AFC Newbiggin
- Full name: AFC Newbiggin
- Founded: 2011; 15 years ago
- Ground: Newbiggin Sports Centre
- Chairman: John Messenger
- Manager: Simon Wilson
- League: Northern League Division Two
- 2025–26: Northern League Division Two, 12th of 22
| Home colours |

= A.F.C. Newbiggin =

English football club

AFC Newbiggin are a football club based in Newbiggin-by-the-Sea, England. They are currently members of the .

==History==
Previous clubs from the north-east town of Newbiggin were, Newbiggin Colliery Welfare FC and Newbiggin Central Welfare FC dating back to 1911, with Central Welfare having folded at the end of the 2004-05 Northern Alliance League season.

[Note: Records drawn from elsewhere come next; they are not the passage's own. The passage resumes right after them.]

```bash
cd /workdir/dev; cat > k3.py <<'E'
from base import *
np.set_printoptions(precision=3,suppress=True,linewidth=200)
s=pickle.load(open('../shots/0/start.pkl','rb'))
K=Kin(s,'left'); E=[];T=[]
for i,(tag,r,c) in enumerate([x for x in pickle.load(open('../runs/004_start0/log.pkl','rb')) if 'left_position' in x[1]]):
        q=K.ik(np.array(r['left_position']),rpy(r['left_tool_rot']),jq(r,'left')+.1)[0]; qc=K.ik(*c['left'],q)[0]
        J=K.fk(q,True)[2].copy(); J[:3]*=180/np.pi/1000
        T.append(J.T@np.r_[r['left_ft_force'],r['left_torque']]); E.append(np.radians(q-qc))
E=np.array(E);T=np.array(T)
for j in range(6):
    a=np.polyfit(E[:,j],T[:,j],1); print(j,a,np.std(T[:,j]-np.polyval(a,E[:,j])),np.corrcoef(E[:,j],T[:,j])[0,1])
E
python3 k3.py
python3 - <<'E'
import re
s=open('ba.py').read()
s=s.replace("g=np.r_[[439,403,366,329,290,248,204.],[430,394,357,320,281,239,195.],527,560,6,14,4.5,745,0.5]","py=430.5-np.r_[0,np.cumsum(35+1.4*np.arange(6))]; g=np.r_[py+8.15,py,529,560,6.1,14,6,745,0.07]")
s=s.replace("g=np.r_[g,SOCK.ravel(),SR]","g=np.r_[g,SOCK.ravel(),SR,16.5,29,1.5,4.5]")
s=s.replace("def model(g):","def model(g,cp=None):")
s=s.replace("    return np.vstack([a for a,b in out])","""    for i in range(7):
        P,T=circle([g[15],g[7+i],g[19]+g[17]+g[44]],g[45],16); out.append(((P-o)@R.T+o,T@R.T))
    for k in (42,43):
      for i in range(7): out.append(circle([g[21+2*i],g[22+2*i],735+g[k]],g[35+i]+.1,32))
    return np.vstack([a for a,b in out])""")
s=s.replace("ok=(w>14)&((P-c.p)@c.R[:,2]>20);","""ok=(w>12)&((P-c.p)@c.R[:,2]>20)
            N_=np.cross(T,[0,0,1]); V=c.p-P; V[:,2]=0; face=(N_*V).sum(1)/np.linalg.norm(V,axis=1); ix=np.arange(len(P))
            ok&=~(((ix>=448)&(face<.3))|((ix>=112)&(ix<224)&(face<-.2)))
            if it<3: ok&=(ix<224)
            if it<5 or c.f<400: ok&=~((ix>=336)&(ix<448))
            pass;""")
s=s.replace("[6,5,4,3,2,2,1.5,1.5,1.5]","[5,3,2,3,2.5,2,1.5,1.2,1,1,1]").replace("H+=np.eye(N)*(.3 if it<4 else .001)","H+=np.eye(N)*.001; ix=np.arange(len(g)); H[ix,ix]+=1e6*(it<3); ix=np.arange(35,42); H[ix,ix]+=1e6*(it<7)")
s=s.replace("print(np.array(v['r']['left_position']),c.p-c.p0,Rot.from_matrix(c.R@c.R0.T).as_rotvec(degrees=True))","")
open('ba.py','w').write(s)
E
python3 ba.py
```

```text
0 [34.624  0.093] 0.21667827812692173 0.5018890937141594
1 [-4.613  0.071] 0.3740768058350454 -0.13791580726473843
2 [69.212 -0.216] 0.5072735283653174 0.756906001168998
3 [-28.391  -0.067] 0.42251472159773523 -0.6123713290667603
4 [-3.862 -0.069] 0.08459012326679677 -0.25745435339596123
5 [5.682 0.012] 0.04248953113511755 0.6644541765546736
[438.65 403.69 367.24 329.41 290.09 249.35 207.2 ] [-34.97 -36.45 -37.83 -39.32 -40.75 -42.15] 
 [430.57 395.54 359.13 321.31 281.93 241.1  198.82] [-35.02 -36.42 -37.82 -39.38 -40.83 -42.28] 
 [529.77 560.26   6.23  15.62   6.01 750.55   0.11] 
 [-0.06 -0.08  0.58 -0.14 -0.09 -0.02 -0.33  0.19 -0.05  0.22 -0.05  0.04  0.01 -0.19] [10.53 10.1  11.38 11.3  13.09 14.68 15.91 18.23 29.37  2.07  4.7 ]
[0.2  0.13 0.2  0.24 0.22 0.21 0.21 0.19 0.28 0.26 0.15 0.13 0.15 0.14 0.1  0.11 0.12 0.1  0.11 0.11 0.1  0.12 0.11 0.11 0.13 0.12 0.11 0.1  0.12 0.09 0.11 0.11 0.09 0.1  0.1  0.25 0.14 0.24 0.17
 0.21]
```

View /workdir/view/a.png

AFC Newbiggin were founded in 2011 to fill the gap following Central Welfare's collapse, and joined the North Northumberland League and then the Division Two of the Northern Alliance in 2013.

The club’s first season in the Northern Alliance saw AFC Newbiggin miss out on the Division Two Championship on the final day, finishing runners-up two points behind champions Blyth Isabella.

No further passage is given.